What makes a good restaurant critic? Journalism training. The real thing: cadetships spent chasing cop stories and doing courts rounds; being sent on stories you loathed — the “death knock” was the worst — and, most importantly, having it drummed into you that it’s not about you. Which is why, in Australia, John Lethlean of The Australian and Matt Preston, formerly of The Age in Melbourne (who, one hopes, will return to restaurant writing once his Masterchef career has ended) represent all that’s good in restaurant criticism. Both of them were trained, accomplished journos before they turned their hands to restaurant writing. They are from an era when bylines were as rare as a sober sub-editor and journalism was a trade, not a glamour job.

But we are dinosaurs I suspect. Bloggers are the big news these days and much preferred by tourism bodies, restaurant owners and hotel operators because, generally speaking, they’ll write whatever you like for an ad on their website, a business class ticket, a “comped” dinner or a deluxe suite. They often see themselves as stars, too, which is why you, the reader, should be suspicious of any critic who wants to make a name for him or herself; who’s in it for the freebies, who wants to be loved by chefs and get invitations to opening nights and parties and who wants to be famous and do selfies with Heston. They have forgotten — if they ever knew in the first place — that the best journos are outriders: lone wolves of the publish-and-be-damned variety. Observers not players.

This is just the way it should be. I like the view from the metaphorical gutter. I know, too, that Lethlean and Preston both like the view from there. It’s always a more interesting aspect than that from the rear seat of a chauffeured car, if you see my laboured point.

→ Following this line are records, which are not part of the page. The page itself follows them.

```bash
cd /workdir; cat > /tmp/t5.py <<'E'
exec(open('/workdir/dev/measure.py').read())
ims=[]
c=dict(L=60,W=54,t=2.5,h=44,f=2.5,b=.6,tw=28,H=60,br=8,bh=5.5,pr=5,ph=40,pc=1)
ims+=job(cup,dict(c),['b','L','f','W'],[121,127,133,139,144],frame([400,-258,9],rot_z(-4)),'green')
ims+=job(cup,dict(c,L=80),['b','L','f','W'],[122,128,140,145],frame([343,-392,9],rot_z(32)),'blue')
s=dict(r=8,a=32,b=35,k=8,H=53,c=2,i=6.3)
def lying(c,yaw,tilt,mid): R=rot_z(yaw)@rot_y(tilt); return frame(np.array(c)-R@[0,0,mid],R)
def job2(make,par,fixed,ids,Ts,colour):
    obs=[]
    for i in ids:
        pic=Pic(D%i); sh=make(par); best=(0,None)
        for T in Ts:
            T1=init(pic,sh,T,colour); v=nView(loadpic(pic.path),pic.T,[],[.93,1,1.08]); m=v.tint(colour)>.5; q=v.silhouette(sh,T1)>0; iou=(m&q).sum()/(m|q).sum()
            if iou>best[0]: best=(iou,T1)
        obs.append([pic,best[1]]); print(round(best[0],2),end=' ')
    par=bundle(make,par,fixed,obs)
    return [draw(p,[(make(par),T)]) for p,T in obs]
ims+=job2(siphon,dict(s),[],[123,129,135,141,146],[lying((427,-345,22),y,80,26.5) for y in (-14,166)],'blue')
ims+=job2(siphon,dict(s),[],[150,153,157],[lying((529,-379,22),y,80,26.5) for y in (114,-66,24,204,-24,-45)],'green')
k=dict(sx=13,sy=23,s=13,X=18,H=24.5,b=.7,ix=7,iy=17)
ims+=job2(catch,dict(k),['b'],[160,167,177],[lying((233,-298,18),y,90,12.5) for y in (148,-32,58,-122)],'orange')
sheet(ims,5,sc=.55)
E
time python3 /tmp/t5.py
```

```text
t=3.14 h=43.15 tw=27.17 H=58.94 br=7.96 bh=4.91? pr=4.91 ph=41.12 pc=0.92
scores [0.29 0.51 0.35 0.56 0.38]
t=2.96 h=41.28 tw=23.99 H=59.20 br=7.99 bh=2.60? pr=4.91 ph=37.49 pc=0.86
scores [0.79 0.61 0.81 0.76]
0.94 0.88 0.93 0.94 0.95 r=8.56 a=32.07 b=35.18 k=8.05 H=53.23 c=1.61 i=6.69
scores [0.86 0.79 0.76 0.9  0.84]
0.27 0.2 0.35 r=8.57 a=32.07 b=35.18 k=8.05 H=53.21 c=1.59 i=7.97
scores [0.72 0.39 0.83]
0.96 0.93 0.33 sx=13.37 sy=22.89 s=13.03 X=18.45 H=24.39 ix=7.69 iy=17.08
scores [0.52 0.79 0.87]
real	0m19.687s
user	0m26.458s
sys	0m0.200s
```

The best restaurant critics?

The best are those who admire and respect chefs; who see commercial cookery as something noble because it brings people together and brings pleasure to people’s lives and who have that old-school journo drive to make the world a better place . . . through eating.

“The best are those who learn early to read, read and read some more, ” Perry says. “If I was advising a young journo who wanted to get into restaurant writing, I’d tell them go and read other people’s criticism, cookbooks, articles, food history; eat in a wide array of restaurants; become experienced and knowledgeable.”